MAMASA RADAR SULBAR — Penjabat (Pj) Bupati Mamasa, Dr Muhammad Zain, menandatangani prasasti tugu pahlawan Demmatande di taman pusat kota Mamasa, Senin 10 Juni 2024.
Pembangunan tugu Demmatande ini dilakukan sebagai upaya mewujudkan sebagai pahlawan nasional.
Kegiatan peresmian tugu Demmatande ini selain dihadiri Pj Bupati Mamasa juga Forkopimda, pimpinan OPD, tokoh agama dan masyarakat serta keluarga pahlawan Demmatande.
Pj Bupati Mamasa, Muhammad Zain dengan penuh semangat mengutip pernyataan Presiden Soekarno agar sekiranya sebagai anak bangsa tidak melupakan jasa-jasa para pahlawan.
“Semakin beradab (civiliazed) masyarakat, semakin kuat mereka memegang prinsip dan petuah-petuah pendahulunya,” ungkap Zain.
Baginya, Demmatande bukan sekedar pahlawan di Mamasa atau di Sulawesi. Tapi Demmatande sangat layak menjadi pahlawan nasional.

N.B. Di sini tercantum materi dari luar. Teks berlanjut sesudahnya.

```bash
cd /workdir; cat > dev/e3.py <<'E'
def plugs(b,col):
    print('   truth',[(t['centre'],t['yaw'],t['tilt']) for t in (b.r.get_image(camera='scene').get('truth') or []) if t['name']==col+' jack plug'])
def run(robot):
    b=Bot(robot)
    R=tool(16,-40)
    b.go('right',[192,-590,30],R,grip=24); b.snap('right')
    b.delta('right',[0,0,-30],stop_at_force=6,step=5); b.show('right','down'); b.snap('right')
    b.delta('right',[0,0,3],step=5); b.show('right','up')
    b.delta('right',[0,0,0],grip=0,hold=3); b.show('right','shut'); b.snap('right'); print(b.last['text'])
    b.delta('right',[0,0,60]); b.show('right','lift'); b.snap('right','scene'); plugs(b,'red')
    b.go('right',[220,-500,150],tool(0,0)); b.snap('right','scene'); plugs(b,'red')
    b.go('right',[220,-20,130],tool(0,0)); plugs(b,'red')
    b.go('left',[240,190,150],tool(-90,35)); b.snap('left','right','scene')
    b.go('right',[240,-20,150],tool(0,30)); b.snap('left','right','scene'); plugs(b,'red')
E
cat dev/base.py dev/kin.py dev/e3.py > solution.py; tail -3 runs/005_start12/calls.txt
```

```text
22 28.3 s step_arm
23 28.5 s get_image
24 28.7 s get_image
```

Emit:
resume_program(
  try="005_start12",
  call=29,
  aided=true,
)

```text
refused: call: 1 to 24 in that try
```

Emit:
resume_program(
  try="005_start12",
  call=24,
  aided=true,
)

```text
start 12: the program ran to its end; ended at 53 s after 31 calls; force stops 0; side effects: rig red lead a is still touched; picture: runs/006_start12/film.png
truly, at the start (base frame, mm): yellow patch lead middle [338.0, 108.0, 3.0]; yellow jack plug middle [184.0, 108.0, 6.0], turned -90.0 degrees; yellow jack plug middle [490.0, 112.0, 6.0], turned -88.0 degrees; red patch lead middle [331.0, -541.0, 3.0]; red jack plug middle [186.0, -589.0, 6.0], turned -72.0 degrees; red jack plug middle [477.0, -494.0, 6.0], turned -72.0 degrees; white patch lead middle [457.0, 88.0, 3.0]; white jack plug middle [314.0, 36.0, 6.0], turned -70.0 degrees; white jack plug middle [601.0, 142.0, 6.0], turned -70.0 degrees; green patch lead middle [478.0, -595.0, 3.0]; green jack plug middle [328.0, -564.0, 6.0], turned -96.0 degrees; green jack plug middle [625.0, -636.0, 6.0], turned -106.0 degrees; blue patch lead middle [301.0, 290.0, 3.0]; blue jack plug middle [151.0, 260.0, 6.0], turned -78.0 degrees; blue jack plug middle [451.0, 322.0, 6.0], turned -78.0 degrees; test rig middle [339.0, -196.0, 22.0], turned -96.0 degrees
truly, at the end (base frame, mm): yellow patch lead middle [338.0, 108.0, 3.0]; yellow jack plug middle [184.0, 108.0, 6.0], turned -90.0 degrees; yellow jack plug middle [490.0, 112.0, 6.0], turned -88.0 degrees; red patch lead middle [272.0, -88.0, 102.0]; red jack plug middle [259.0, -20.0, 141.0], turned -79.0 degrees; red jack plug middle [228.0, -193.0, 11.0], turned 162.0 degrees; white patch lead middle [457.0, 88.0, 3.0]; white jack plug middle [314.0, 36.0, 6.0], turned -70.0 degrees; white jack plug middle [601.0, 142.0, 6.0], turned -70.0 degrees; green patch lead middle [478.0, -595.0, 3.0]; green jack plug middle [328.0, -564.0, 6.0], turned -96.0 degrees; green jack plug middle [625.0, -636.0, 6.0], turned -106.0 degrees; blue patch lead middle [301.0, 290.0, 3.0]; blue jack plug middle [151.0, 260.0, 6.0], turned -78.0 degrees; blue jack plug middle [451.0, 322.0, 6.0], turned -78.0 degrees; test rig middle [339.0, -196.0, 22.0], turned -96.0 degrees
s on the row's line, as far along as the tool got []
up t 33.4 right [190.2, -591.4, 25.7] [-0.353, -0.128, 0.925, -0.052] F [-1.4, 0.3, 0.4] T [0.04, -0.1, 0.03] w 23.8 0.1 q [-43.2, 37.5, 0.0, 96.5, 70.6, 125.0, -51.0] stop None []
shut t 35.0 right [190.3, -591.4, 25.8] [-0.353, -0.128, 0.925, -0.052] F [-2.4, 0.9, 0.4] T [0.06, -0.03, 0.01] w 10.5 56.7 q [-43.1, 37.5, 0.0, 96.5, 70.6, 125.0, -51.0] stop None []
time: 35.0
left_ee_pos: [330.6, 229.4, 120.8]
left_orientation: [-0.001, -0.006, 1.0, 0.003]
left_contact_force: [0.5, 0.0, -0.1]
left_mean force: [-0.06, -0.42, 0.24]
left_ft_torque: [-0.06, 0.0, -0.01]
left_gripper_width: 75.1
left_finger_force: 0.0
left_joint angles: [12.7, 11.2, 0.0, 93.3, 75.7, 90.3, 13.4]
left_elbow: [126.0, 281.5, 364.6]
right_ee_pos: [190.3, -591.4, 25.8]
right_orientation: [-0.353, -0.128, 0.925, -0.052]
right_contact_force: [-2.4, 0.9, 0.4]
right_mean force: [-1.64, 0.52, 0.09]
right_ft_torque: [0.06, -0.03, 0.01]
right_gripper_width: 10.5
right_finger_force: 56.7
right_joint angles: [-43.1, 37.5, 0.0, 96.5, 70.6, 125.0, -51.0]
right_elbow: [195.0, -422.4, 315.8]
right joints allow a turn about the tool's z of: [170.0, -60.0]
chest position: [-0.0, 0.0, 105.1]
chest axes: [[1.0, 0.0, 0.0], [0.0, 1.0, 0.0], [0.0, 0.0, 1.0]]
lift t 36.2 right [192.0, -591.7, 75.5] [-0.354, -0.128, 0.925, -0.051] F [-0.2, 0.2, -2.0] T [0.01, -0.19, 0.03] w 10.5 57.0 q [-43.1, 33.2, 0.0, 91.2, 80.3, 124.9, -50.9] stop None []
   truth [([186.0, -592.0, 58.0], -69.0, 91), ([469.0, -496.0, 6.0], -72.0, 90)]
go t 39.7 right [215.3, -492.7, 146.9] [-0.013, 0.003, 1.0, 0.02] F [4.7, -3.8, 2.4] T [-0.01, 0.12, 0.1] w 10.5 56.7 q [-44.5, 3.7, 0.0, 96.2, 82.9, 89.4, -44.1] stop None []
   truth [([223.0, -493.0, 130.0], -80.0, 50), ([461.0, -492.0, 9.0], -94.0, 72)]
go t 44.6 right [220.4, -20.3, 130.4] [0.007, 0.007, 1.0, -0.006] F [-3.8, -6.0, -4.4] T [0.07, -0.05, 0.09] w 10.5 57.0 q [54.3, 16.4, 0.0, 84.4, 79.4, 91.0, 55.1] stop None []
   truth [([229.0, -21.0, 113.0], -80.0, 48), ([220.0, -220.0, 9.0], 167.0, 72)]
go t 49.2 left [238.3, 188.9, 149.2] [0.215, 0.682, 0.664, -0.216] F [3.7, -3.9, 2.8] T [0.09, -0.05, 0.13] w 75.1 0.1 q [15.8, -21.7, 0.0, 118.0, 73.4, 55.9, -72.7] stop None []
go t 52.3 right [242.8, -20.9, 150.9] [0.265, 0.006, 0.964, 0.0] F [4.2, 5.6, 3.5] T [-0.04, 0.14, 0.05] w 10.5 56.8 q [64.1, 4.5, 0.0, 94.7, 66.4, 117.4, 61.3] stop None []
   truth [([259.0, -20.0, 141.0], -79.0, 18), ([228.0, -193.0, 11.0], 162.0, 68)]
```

“Saya berharap, hikayat Demmatande nantinya bisa menjadi memori nusantara dan dikukuhkan menjadi pahlawan nasional,” pungkas Zain.
Dalam peresmian tugu tersebut, ditampilkan pula syair Pa’barani dan pembacaan hikayat Demmatande serta dilakukan pula penandatanganan prasasti Pahlawan Mamasa oleh Pj. Bupati Mamasa, Dr. Muhammad Zain.
Memori Perjuangan Demmatande
Bagi para bangsa penjajah, jazirah Sulawesi menjadi momok sebab selalu menjadi wilayah yang sulit ditaklukkan. Sebutlah bagaimana keluhan Speelman dalam memimpin pasukan VOC yang menurutnya hampir saja menderita kekalahan dalam perang Makassar yang menggetarkan hingga ke daratan Eropa.
Dua ratus tahun kemudian setelah perang Makassar, di bagian barat dan tengah pulau Sulawesi, masih berkecamuk perang tak berkesudahan. Perlawanan Ammana Wewang di wilayah pantai dan permusuhan Demmatande di wilayah pegunungan, begitu menguras biaya dan kekuatan militer Belanda.
Tahun 1907, pasukan Belanda mulai merangsek masuk ke daerah Pitu Ulunna Salu (Kabupaten Mamasa). Invasi yang dilakukan Belanda tidaklah berjalan mulus, sebab warga Mamasa melakukan perlawanan.
Perlawanan warga Mamasa, dalam bentuk perang fisik dengan menggunakan senjata sederhana dengan taktik tradisional. Sementara pasukan kolonial Belanda memakai persenjataan yang lebih modern dan taktik yang lebih maju.
Peperangan yang tidak berimbang membuat perlawanan rakyat Mamasa dapat diredam dan wilayah Mamasa sedikit demi sedikit dapat diduduki oleh tentara kolonial Belanda.
Meski perlawanan fisik sempat meredup pada sekitar tahun 1909, namun perjuangan tidak pernah benar-benar berhenti. Perlawanan masih terus berlangsung secara sporadis, namun gerak laju pendudukan Belanda tidak terhentikan.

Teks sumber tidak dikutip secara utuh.